Yahoo! has also provided an app specifically for news, which will offer up top headlines, and organize news by type: Sports, Science, Business, etc. Unfortunately, beyond the fish hook headlines, there's really only a few sentences provided about the story itself. This app is updated automatically through your internet connection, but don't expect to walk away from it feeling terribly well-informed.

That’s VUDU in the background, one app you might find useful.

Yahoo! Weather will give daily updates on the weather of major cities like London, Paris, New York, San Francisco, and... Sunnyvale? The weather information is provided by The Weather Channel, but beyond a graphical representation of sunshine, clouds, or rain, and the temperature in your location, there's no other information available. Creating and updating a Vizio profile will allow you to replace Sunnyvale, CA with your own location.

Setting up your VIZIO profile will add your own local weather to the Yahoo! weather listing.

Streaming Movies, TV, and Music

The major providers of streaming content, as we mentioned, are Netflix, VUDU, and Amazon Instant Video. Each of these content providers has a dedicated button on the remote, so if you want, you can skip the Vizio smart interface and jump right into your favorite episode of Futurama. Good news, everyone! Unlike all of the free apps on Vizio's platform, these three will actually initiate their own interface and fill your whole screen, offering a well-organized and aesthetically sound look at all of their content.

VUDU, Netflix, and Amazon require a recurring monthly subscription fee, but offer free trials.

Netflix, VUDU, and Amazon each offer streaming movies and television. If you're looking for a content provider that offers the same sprawling collection of music, Vizio has also included access to Rhapsody, a subscription service music provider. Rhapsody organizes artists and bands by genre, name, and popularity, and also offers users a free trial of their services. These content providers can be searched using an on-screen keyboard that requires the included remote control for navigating and selecting letters.

Rhapsody, and all content providers, can only be searched using an on-screen keyboard.

Your Personal Media (photos, music, & videos)

Inserting a USB flash drive into your Vizio TV's USB input will initiate the option of playback, but you can also jump into this menu by clicking on the "Media" app on your smart selection bar.
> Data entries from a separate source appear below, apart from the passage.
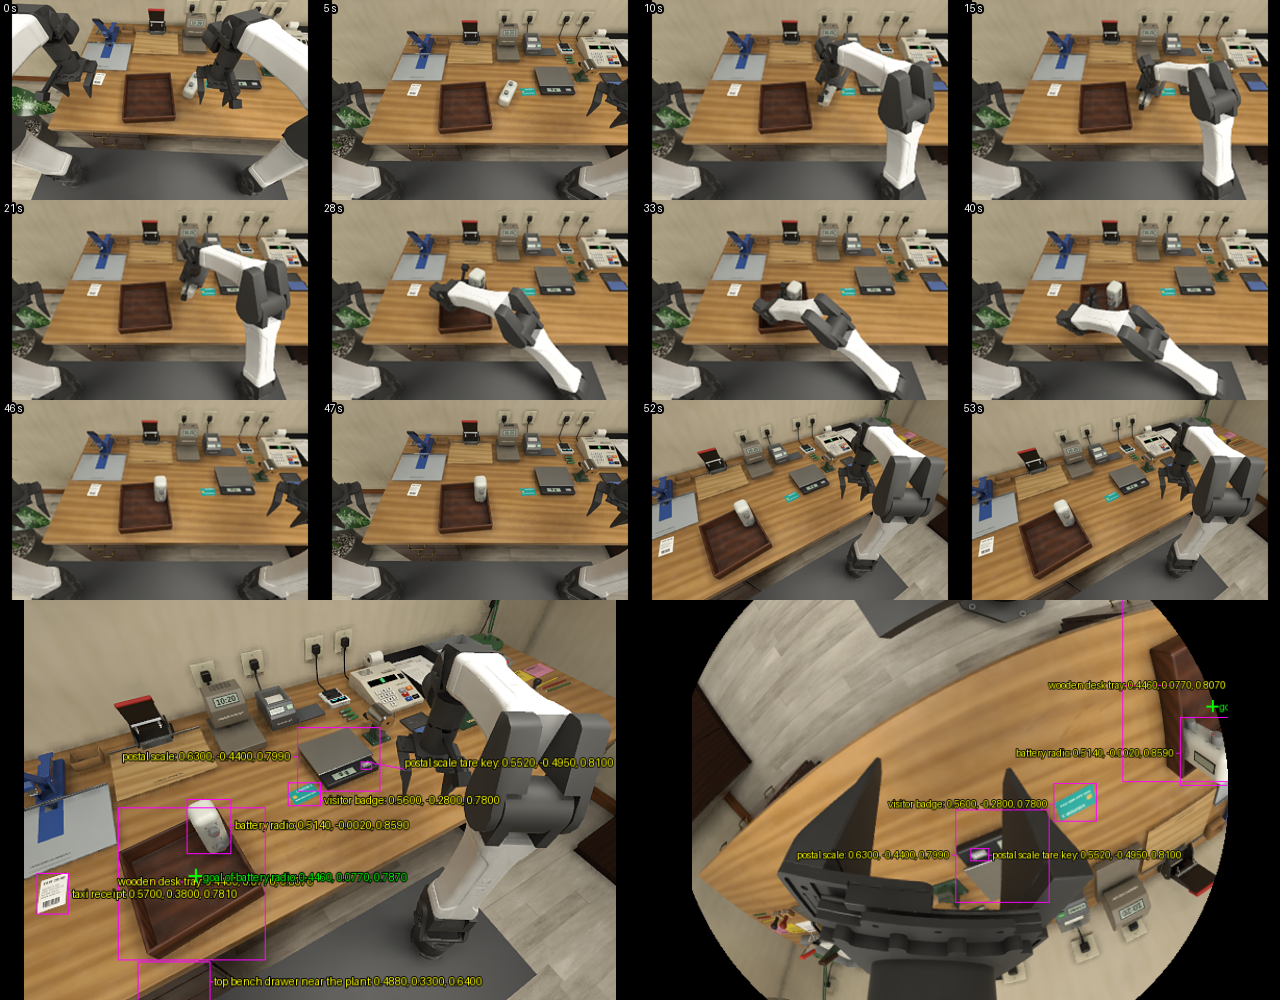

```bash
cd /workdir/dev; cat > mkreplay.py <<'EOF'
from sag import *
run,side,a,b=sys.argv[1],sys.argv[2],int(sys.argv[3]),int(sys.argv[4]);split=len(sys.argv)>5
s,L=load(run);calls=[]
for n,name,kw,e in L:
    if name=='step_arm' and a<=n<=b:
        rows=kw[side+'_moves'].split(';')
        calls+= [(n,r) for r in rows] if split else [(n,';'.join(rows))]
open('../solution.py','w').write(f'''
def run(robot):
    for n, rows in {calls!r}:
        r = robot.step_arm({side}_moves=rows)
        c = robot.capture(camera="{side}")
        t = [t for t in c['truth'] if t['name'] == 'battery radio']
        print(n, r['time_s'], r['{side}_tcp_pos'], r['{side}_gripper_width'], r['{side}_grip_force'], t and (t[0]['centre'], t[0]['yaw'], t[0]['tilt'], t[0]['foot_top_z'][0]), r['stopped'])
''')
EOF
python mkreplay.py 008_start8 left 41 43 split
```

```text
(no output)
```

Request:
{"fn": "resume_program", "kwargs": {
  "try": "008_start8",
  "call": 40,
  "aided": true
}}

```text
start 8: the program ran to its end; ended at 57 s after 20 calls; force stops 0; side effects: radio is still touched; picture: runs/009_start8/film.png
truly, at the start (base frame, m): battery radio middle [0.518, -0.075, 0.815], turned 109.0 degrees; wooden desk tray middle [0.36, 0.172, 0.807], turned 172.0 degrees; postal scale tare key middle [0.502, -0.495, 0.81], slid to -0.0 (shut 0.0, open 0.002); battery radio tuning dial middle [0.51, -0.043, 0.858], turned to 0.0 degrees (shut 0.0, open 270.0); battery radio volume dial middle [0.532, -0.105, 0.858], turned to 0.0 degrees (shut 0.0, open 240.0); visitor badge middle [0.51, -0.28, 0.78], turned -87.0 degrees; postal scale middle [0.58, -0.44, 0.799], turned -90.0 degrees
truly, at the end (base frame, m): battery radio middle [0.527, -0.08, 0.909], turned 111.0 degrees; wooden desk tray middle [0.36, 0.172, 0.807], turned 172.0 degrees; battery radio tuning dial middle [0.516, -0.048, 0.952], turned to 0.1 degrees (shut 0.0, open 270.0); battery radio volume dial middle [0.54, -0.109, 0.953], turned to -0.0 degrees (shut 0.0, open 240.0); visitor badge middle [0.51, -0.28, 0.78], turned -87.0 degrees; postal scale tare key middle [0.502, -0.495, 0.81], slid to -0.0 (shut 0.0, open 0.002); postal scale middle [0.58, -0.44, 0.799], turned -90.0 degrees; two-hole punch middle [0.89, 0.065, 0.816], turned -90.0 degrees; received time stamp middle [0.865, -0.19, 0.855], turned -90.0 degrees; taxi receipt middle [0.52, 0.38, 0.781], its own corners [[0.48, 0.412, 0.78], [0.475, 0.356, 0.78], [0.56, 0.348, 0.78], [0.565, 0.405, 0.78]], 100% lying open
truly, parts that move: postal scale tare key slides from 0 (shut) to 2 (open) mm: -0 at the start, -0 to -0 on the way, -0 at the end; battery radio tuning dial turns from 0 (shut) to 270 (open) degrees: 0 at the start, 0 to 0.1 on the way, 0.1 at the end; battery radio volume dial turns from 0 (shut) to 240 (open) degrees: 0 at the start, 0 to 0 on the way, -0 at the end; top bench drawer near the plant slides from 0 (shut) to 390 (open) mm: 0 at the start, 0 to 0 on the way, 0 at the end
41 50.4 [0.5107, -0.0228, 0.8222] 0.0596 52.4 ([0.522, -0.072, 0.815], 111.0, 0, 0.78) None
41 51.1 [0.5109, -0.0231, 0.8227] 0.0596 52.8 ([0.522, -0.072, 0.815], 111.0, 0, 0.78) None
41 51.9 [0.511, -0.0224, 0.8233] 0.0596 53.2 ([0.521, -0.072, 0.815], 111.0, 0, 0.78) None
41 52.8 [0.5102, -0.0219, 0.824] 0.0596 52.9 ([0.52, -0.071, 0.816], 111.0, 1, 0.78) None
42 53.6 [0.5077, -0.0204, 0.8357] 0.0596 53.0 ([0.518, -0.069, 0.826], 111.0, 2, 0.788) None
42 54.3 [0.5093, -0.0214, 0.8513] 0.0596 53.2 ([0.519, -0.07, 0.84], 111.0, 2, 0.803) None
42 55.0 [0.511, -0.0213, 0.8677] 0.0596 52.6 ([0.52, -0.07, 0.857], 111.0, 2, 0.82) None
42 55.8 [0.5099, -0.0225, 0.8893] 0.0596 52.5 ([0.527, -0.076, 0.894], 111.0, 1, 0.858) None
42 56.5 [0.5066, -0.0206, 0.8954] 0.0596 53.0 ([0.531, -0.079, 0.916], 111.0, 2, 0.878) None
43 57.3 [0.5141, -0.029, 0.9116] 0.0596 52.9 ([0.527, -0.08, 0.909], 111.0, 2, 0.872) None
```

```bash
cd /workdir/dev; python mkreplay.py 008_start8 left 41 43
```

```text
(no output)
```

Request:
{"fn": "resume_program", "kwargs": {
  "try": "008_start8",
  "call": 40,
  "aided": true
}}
Vizio's TVs may make use of wireless internet apps, but they don't allow any wireless interfacing, so the only content you can access must be stored on a USB flash drive, and that flash drive also needs to be compatible with Vizio TVs. Sound annoying? It is.

VIZIO allows photo playback from a USB flash drive, but no wireless device interfacing.

Once you've worked the right magic to have your USB device and files detected, your photos, music, and video content is then organized into sections, and displayed in a plain but useable string of thumbnails across the screen. Supported files and unsupported files will both show up, so there's no way of knowing whether or not a photo can be expanded to fullscreen, or a video can be played back at all, without attempting to do so first.

VIZIO’s media playback hub organizes your content by photo, music, or video.

It's good that Vizio has taken the time to include media playback alongside its less than stellar selection of apps, but like so much of its smart content, it feels tacked on, lackluster, and last minute.